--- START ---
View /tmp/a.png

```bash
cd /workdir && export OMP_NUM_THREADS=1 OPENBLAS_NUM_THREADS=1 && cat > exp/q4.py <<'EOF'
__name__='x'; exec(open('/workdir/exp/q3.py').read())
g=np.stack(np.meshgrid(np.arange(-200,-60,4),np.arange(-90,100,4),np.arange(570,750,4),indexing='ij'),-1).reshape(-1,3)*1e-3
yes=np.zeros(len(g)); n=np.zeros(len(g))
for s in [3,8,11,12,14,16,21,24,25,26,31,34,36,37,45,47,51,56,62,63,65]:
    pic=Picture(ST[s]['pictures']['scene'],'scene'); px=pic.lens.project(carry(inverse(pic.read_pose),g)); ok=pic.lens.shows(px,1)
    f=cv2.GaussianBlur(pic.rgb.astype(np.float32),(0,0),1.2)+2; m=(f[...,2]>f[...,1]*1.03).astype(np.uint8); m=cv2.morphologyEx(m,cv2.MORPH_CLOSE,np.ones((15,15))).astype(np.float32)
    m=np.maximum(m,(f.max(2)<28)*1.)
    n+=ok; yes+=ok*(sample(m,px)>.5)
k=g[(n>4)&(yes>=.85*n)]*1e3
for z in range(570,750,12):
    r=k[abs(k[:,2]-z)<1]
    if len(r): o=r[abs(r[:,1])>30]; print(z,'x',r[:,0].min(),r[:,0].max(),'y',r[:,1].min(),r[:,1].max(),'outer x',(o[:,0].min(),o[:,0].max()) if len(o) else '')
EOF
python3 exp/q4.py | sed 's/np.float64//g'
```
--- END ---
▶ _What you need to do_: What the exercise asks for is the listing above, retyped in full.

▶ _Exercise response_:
View /tmp/a.png

```bash
cd /workdir && export OMP_NUM_THREADS=1 OPENBLAS_NUM_THREADS=1 && cat > exp/q4.py <<'EOF'
__name__='x'; exec(open('/workdir/exp/q3.py').read())
g=np.stack(np.meshgrid(np.arange(-200,-60,4),np.arange(-90,100,4),np.arange(570,750,4),indexing='ij'),-1).reshape(-1,3)*1e-3
yes=np.zeros(len(g)); n=np.zeros(len(g))
for s in [3,8,11,12,14,16,21,24,25,26,31,34,36,37,45,47,51,56,62,63,65]:
    pic=Picture(ST[s]['pictures']['scene'],'scene'); px=pic.lens.project(carry(inverse(pic.read_pose),g)); ok=pic.lens.shows(px,1)
    f=cv2.GaussianBlur(pic.rgb.astype(np.float32),(0,0),1.2)+2; m=(f[...,2]>f[...,1]*1.03).astype(np.uint8); m=cv2.morphologyEx(m,cv2.MORPH_CLOSE,np.ones((15,15))).astype(np.float32)
    m=np.maximum(m,(f.max(2)<28)*1.)
    n+=ok; yes+=ok*(sample(m,px)>.5)
k=g[(n>4)&(yes>=.85*n)]*1e3
for z in range(570,750,12):
    r=k[abs(k[:,2]-z)<1]
    if len(r): o=r[abs(r[:,1])>30]; print(z,'x',r[:,0].min(),r[:,0].max(),'y',r[:,1].min(),r[:,1].max(),'outer x',(o[:,0].min(),o[:,0].max()) if len(o) else '')
EOF
python3 exp/q4.py | sed 's/np.float64//g'
```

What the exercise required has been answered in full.